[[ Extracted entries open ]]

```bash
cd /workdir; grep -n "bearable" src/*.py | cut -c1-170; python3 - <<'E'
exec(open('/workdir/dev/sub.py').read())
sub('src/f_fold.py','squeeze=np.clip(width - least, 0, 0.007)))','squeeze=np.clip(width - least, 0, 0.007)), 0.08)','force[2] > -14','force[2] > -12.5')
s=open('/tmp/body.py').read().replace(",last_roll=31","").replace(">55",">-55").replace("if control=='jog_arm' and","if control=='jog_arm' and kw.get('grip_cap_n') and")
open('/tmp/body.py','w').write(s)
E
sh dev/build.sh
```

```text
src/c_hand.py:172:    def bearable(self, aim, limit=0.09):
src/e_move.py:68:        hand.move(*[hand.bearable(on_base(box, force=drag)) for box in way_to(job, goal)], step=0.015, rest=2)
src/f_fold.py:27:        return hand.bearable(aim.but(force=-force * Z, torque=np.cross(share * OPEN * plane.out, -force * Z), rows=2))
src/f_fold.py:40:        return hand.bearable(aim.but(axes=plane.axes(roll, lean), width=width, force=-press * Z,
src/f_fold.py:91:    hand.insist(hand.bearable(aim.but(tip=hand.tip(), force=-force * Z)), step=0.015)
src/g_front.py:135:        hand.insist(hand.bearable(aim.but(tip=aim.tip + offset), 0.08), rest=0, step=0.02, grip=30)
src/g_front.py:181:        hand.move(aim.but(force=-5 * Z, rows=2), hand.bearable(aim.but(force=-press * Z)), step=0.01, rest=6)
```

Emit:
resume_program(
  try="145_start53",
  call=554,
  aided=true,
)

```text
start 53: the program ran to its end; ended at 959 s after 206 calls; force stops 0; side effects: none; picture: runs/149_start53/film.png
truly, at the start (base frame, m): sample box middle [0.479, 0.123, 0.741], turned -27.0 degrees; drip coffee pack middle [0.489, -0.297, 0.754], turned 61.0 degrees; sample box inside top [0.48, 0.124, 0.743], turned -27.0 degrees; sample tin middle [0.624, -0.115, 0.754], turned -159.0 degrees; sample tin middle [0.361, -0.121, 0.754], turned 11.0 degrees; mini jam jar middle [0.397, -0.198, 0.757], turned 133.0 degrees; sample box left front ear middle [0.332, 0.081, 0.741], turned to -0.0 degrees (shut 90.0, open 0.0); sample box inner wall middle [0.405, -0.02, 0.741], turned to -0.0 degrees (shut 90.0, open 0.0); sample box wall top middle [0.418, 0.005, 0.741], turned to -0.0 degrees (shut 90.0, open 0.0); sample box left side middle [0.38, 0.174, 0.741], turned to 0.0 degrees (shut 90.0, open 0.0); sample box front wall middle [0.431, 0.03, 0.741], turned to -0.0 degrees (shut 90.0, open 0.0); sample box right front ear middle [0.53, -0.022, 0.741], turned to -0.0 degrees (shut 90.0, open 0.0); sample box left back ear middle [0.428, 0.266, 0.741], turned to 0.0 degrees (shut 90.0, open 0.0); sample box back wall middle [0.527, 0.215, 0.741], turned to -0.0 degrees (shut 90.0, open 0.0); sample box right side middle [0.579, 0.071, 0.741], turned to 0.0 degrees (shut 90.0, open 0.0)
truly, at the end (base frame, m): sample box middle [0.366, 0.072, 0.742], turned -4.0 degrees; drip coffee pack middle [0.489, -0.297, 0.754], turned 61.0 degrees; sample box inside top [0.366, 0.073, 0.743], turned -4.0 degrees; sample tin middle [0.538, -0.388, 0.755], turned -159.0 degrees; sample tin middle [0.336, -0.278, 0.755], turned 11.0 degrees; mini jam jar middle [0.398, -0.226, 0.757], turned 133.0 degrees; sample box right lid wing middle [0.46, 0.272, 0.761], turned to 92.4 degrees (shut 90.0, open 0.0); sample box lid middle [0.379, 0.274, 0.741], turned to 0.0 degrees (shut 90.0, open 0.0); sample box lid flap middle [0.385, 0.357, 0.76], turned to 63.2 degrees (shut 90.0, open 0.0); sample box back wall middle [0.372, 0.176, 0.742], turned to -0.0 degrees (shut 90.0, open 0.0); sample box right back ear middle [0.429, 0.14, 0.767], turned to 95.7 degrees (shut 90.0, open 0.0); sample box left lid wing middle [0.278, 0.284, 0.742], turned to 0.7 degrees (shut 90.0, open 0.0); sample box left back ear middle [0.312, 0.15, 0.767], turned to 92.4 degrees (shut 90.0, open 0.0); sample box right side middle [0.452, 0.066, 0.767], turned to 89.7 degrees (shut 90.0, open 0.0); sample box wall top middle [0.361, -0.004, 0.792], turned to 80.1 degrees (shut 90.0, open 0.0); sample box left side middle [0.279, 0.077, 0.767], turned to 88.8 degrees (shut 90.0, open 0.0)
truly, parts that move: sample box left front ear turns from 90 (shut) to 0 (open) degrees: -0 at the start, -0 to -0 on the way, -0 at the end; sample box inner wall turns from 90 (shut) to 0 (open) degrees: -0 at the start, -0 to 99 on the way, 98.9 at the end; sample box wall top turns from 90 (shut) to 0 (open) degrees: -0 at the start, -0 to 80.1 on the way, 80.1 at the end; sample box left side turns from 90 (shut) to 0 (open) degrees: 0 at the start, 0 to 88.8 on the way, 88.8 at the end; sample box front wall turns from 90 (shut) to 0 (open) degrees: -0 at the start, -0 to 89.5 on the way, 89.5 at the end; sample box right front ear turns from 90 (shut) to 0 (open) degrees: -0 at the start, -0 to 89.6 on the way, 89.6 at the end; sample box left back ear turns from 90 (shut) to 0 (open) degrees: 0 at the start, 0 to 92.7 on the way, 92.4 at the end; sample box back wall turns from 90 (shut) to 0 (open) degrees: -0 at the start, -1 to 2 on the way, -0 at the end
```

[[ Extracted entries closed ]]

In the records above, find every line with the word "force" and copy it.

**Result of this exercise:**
sub('src/f_fold.py','squeeze=np.clip(width - least, 0, 0.007)))','squeeze=np.clip(width - least, 0, 0.007)), 0.08)','force[2] > -14','force[2] > -12.5')
src/e_move.py:68:        hand.move(*[hand.bearable(on_base(box, force=drag)) for box in way_to(job, goal)], step=0.015, rest=2)
src/f_fold.py:27:        return hand.bearable(aim.but(force=-force * Z, torque=np.cross(share * OPEN * plane.out, -force * Z), rows=2))
src/f_fold.py:40:        return hand.bearable(aim.but(axes=plane.axes(roll, lean), width=width, force=-press * Z,
src/f_fold.py:91:    hand.insist(hand.bearable(aim.but(tip=hand.tip(), force=-force * Z)), step=0.015)
src/g_front.py:181:        hand.move(aim.but(force=-5 * Z, rows=2), hand.bearable(aim.but(force=-press * Z)), step=0.01, rest=6)
start 53: the program ran to its end; ended at 959 s after 206 calls; force stops 0; side effects: none; picture: runs/149_start53/film.png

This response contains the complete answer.